Now Sydney Anglican diocese’s investment arm, the $262 million Glebe Administration Board (GAB), wants to divest from fossil fuels altogether or set targets for “carbon reduction” across its entire portfolio.

But this means choosing to ignore coal investment’s potential economic benefits – and its benefits to the world’s poorer emerging populations.

Christian investment funds should certainly think carefully about where they put their money. There is no godly reason why they should invest in the gambling industry.

But there is no moral equivalence between investing in pokies and investing in coal. Gambling never did anyone any good, but the same can’t be said about coal.

Oil giant BP reports that use of coal has grown four times faster than renewables and 2.8 times faster than oil over the past decade. Investment interest in fossil fuels and the supply of cheap energy is booming.

Coal has helped lift the living standards of hundreds of millions of the world’s poor by providing a cheap source of energy that has a huge, economy-wide impact.
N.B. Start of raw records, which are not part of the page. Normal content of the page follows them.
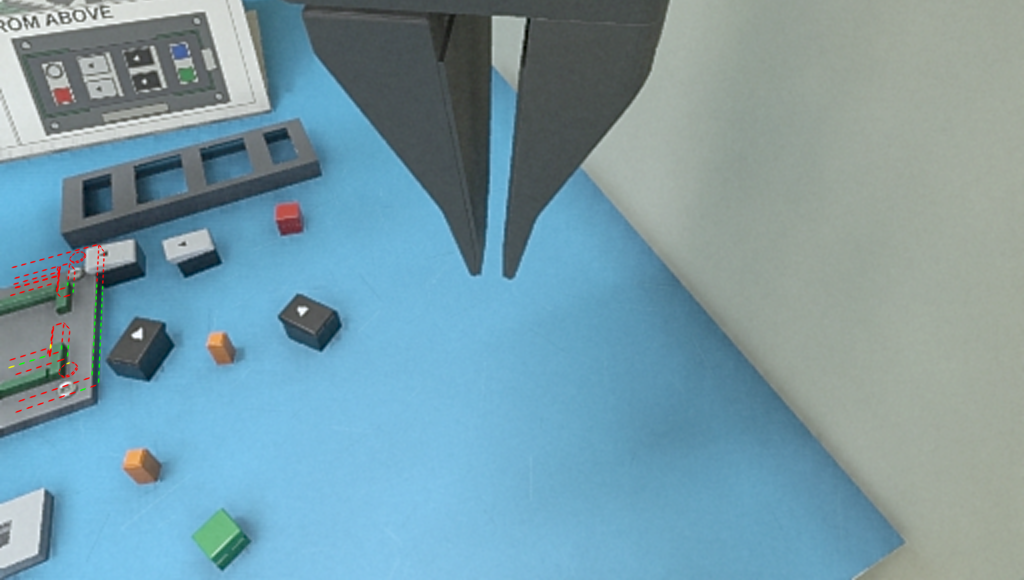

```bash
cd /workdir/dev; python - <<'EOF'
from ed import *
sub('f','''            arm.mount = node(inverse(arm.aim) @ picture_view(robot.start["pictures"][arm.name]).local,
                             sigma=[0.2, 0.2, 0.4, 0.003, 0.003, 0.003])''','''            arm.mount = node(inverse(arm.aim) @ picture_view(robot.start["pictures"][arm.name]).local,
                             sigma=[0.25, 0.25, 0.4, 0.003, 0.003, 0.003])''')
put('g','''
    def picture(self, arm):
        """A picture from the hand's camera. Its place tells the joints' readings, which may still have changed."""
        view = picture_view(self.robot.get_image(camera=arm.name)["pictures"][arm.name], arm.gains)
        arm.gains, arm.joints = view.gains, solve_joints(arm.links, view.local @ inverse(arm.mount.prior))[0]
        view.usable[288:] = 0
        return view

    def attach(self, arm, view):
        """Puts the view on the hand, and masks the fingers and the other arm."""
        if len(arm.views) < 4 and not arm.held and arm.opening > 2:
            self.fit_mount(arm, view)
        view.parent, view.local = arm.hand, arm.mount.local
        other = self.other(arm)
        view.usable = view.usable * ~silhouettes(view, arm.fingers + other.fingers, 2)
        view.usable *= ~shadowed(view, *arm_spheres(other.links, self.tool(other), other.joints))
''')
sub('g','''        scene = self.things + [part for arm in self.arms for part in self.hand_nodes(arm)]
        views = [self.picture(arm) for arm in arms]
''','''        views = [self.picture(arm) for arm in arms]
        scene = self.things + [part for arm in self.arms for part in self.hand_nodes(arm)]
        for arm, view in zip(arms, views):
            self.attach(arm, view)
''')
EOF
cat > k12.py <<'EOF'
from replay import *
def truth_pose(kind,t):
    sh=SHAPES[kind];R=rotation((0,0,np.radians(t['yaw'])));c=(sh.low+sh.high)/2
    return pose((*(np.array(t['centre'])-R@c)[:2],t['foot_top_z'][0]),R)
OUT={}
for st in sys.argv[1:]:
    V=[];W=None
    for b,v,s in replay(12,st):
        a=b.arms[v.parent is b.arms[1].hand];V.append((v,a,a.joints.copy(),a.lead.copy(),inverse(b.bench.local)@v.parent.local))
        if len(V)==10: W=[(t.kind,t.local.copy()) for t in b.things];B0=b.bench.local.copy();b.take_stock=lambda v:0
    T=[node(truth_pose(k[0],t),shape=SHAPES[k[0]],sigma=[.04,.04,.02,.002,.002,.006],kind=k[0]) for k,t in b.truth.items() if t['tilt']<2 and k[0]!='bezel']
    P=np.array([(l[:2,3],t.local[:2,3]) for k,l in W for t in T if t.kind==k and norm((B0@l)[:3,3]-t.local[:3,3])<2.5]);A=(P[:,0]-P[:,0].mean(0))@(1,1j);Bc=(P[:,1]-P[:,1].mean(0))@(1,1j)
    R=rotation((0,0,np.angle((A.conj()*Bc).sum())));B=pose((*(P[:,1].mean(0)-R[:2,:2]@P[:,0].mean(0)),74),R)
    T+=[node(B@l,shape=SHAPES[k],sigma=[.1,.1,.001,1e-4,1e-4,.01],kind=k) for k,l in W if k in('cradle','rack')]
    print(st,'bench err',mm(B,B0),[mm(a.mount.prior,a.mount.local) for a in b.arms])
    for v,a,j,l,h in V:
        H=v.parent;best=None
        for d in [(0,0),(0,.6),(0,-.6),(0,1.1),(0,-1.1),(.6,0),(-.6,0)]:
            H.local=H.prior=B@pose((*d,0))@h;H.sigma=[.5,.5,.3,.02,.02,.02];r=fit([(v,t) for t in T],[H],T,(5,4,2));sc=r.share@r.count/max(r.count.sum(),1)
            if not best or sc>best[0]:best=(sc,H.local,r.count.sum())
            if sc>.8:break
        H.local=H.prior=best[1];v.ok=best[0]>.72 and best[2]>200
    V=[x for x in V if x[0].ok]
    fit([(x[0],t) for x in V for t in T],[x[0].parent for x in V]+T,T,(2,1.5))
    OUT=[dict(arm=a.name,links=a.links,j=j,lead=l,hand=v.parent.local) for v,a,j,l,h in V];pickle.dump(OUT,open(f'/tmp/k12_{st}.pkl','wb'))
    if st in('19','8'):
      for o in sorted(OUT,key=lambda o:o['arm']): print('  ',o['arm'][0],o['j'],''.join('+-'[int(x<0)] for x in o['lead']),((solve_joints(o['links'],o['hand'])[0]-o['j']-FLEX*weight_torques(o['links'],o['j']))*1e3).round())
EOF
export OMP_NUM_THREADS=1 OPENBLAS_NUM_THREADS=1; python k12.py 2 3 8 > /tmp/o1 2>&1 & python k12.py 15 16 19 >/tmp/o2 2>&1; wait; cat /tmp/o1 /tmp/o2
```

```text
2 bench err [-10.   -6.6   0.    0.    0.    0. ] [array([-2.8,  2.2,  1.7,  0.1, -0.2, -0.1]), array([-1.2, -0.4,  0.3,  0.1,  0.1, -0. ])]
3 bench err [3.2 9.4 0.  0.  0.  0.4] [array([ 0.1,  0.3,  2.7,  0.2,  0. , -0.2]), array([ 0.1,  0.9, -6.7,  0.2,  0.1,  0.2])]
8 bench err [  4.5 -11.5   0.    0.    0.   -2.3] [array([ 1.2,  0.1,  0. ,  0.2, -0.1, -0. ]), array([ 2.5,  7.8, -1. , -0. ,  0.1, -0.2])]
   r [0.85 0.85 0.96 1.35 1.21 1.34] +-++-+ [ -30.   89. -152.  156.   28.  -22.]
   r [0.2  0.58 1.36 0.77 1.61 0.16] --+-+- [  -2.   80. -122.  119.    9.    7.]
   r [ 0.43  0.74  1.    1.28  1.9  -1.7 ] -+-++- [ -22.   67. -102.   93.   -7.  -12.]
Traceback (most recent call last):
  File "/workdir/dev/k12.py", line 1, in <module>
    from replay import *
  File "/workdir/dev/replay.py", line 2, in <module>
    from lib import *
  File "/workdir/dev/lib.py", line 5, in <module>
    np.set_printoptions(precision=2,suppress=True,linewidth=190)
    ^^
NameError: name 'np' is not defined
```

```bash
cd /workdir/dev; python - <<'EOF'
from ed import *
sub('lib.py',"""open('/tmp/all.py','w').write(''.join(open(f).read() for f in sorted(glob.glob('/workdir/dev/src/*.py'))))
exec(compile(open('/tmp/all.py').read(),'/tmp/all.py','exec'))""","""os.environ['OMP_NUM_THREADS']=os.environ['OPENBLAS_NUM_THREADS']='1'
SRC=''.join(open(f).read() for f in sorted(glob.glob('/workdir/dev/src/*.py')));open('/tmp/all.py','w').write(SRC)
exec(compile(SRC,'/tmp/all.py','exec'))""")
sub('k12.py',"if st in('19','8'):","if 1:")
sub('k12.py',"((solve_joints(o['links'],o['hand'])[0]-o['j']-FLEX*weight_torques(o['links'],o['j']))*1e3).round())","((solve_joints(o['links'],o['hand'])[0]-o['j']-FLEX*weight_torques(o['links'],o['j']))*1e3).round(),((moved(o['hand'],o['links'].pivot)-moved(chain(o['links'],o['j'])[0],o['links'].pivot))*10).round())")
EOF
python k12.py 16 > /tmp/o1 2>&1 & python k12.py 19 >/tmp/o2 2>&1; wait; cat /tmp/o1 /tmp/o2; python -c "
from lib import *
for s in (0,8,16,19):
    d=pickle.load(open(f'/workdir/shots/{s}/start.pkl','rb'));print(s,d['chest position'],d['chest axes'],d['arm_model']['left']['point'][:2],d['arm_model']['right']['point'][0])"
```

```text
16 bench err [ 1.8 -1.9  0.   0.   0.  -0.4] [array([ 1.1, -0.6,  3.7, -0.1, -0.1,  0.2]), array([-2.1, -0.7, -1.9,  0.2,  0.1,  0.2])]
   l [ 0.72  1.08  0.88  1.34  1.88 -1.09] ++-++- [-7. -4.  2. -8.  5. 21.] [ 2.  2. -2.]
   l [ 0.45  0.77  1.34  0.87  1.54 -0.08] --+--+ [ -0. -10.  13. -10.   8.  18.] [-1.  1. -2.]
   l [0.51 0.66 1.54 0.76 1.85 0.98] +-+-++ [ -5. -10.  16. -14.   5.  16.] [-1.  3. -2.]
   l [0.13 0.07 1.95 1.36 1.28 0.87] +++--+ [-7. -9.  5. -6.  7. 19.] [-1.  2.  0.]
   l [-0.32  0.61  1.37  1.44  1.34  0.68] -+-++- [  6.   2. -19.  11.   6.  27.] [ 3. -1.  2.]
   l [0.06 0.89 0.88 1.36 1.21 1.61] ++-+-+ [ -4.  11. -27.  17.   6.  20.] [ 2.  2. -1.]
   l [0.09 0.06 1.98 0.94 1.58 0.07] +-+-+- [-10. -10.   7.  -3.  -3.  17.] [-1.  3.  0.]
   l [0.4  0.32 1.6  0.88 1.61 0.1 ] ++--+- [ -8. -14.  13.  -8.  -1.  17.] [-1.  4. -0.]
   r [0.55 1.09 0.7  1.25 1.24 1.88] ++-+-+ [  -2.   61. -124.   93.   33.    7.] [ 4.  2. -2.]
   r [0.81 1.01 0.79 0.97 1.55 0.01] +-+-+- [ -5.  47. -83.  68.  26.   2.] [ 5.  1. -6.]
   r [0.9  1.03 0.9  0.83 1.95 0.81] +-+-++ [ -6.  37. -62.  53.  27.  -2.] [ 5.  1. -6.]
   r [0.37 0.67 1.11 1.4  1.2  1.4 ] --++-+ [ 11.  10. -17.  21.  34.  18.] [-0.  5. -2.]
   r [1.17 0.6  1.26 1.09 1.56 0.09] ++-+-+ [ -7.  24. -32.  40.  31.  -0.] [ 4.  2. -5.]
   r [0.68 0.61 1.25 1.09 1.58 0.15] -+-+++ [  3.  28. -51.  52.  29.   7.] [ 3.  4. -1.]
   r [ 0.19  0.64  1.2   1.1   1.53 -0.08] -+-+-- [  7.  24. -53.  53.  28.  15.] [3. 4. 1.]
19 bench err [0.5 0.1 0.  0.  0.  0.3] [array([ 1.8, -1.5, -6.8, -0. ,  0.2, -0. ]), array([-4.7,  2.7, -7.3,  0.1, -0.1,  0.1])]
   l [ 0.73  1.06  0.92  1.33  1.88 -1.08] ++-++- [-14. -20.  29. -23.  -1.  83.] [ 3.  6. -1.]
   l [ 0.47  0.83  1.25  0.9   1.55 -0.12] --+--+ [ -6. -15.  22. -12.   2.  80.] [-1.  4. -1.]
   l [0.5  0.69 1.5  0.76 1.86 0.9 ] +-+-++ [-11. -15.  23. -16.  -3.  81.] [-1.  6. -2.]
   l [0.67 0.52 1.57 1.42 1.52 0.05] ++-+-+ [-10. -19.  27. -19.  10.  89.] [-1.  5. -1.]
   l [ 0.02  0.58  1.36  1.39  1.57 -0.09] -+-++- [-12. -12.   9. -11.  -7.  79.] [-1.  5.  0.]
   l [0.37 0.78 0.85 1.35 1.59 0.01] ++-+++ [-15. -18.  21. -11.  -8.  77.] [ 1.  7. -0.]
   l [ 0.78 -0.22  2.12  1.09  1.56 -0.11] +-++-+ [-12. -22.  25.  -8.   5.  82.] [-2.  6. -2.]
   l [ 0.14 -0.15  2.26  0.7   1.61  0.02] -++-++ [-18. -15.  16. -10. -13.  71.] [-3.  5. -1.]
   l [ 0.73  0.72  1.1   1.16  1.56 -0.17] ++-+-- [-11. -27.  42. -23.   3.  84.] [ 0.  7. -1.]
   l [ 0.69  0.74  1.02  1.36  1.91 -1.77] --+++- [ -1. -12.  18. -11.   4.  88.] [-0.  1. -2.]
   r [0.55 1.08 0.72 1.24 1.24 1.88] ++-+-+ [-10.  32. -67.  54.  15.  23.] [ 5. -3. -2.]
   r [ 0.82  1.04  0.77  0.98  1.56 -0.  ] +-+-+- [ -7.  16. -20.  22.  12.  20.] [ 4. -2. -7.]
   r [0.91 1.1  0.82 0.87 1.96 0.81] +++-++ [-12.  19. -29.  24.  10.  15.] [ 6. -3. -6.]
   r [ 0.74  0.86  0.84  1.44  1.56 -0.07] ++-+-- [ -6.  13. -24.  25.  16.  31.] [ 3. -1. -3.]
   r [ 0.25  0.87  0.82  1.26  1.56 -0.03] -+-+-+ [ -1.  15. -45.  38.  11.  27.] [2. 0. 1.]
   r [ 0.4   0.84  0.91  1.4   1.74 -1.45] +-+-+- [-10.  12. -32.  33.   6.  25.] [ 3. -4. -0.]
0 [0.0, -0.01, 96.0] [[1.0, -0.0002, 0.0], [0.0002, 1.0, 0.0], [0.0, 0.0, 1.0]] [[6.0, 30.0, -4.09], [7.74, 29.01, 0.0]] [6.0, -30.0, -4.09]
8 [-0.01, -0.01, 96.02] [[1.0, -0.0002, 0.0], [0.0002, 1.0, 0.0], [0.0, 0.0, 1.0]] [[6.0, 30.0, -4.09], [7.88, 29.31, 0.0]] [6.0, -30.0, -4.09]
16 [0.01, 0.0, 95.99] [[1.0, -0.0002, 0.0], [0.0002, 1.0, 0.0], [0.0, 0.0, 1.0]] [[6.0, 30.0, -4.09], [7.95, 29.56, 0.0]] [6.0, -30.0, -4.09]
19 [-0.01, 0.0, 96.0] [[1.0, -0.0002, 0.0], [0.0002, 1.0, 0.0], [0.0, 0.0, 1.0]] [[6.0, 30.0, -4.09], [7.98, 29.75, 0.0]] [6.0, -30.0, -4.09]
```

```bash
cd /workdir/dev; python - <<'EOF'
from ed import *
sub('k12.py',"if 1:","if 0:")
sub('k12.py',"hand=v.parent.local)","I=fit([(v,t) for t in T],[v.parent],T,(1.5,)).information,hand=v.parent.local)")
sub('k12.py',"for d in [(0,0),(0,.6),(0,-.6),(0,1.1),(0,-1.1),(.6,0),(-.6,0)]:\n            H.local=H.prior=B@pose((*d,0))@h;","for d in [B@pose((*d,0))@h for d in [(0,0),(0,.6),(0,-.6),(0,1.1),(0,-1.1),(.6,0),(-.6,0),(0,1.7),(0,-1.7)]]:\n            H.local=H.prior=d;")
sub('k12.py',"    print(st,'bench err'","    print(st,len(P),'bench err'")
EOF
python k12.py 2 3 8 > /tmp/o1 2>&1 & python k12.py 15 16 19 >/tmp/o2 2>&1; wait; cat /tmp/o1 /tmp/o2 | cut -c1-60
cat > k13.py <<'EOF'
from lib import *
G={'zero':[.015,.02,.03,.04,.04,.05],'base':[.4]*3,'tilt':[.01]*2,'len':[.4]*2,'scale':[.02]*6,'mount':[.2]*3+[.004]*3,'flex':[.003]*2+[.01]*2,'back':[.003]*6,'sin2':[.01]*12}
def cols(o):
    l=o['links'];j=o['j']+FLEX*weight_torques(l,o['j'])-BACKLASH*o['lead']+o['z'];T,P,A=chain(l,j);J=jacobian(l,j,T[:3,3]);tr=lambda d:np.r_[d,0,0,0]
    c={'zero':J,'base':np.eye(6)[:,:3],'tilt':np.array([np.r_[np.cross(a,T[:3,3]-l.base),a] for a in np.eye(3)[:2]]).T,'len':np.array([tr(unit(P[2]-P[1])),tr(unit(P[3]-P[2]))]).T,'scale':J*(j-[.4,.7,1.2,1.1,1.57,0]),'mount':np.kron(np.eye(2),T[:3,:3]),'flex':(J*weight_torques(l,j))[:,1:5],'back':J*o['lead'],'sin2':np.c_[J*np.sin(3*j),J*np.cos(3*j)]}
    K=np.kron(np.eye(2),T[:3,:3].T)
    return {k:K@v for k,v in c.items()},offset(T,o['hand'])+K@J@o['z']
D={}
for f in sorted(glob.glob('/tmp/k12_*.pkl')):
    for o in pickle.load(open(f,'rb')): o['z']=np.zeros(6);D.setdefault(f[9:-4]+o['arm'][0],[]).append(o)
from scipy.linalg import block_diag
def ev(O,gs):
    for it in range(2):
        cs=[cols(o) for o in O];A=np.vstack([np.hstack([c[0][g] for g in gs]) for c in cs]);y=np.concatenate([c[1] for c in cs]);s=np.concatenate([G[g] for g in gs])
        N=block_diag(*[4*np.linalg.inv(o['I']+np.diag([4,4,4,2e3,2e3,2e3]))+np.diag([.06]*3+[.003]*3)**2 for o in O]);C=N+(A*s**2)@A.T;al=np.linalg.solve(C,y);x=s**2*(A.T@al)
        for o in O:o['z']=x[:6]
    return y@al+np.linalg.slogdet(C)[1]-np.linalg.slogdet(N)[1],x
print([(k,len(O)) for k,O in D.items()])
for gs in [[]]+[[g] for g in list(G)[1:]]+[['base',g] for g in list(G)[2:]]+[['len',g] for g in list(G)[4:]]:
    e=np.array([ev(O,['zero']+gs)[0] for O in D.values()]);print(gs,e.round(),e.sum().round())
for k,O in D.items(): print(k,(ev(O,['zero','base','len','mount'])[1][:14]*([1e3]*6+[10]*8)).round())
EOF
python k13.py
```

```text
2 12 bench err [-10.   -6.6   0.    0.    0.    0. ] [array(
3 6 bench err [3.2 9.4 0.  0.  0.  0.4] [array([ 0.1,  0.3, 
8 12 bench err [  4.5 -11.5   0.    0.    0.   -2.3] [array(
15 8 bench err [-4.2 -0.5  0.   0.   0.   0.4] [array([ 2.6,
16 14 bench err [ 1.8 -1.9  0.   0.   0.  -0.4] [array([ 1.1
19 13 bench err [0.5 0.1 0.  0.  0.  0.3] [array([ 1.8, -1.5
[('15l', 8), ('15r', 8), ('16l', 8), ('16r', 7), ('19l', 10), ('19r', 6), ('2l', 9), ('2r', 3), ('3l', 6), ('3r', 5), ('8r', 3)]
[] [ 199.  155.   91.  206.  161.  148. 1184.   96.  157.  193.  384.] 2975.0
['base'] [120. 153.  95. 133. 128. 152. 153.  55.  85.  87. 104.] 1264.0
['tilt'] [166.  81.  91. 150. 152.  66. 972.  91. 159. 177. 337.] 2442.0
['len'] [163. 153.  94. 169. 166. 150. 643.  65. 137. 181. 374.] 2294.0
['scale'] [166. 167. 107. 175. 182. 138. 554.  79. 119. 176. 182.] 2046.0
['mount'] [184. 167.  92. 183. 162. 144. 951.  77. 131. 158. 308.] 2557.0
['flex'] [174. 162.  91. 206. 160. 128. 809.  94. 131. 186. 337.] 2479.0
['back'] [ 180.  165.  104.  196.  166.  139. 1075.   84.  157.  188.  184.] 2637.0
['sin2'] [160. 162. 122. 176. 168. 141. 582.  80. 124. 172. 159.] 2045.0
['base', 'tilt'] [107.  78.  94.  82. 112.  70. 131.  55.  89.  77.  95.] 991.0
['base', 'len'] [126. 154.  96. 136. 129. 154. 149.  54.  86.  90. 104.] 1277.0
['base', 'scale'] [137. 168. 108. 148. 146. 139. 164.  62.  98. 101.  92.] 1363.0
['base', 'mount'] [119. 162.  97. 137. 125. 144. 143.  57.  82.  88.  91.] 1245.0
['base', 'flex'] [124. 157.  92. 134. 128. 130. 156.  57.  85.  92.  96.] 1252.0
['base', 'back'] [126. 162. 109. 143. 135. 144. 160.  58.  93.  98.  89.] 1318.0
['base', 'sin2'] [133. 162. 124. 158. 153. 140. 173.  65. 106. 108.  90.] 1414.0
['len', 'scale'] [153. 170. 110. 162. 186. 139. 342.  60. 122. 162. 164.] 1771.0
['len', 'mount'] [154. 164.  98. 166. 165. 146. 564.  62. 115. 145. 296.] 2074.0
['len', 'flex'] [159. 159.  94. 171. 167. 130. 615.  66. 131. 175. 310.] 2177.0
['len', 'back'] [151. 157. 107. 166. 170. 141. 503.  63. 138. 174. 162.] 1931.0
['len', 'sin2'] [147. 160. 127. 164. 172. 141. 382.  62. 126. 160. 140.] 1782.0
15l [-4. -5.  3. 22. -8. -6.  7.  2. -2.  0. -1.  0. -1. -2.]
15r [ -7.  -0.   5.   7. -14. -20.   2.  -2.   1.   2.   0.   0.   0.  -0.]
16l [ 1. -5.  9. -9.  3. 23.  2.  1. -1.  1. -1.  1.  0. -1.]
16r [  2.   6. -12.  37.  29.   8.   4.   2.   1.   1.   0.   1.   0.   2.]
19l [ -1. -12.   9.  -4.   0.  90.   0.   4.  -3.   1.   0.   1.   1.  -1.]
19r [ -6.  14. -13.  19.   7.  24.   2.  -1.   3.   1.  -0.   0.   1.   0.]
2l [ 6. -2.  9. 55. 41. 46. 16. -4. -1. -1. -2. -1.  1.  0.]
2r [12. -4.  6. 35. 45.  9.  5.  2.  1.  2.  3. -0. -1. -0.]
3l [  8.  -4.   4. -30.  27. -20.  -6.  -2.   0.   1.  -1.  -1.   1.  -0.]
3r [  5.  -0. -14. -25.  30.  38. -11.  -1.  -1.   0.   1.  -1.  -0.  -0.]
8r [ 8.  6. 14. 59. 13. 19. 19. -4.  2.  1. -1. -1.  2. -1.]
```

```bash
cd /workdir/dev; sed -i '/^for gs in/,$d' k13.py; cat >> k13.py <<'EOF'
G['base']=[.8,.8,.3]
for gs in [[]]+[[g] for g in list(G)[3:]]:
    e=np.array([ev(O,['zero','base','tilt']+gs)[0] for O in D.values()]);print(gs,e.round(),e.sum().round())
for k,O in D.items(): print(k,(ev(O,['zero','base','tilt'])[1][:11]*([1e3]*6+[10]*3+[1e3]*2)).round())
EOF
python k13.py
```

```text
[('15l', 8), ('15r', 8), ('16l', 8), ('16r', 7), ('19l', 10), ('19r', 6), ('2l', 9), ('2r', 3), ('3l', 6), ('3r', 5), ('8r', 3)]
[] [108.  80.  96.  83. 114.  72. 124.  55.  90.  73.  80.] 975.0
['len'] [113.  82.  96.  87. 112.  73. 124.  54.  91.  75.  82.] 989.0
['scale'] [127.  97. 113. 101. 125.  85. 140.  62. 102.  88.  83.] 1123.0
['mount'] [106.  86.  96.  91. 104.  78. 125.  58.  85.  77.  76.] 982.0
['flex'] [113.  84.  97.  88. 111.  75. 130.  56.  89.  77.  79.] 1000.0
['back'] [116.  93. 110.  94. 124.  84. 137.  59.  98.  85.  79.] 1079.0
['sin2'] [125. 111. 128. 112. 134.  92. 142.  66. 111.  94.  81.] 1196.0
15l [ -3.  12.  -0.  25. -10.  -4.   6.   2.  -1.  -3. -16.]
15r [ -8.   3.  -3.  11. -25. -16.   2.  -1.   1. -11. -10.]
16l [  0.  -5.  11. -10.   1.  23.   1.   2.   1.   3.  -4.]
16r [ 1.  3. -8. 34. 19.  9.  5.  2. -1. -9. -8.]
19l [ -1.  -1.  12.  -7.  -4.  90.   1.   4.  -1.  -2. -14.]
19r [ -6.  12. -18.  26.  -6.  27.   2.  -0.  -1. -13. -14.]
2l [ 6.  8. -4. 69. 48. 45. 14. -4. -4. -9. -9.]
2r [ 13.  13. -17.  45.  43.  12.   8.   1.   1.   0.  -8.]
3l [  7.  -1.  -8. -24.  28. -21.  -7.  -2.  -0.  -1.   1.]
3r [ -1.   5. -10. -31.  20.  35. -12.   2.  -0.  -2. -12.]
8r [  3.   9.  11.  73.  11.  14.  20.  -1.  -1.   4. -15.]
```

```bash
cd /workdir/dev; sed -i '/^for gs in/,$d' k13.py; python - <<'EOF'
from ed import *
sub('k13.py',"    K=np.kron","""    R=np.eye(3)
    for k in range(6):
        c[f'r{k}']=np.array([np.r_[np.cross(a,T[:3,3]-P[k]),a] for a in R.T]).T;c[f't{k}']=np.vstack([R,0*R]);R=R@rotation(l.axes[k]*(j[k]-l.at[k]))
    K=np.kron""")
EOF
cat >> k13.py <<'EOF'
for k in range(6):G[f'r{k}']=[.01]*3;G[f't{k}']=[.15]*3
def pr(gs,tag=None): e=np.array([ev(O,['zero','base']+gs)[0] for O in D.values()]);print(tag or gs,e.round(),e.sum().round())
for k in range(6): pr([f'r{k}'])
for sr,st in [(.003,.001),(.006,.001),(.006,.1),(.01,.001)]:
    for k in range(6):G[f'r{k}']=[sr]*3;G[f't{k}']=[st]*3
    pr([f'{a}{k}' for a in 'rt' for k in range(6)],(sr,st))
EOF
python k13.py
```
Coal also happens to be Australia’s second most valuable export after iron ore and supplies the fuel for our own electricity networks.

Divesting from fossil fuels may be fashionable but it is also immoral. Quite apart from putting domestic jobs at risk, ‘ethical’ attacks on the coal industry threaten the livelihoods of hundreds of millions of people in developing economies.

The Sydney GAB fund managers will be the latest to jump with their misplaced ideals on to the bandwagon of climate correctness when they take their revised policy to the diocese’s Standing Committee later in the year for endorsement.

A truly ethical investment policy aims to help the world’s poor. Instead, the flawed reasoning of environmental activism threatens only real economic and moral harm.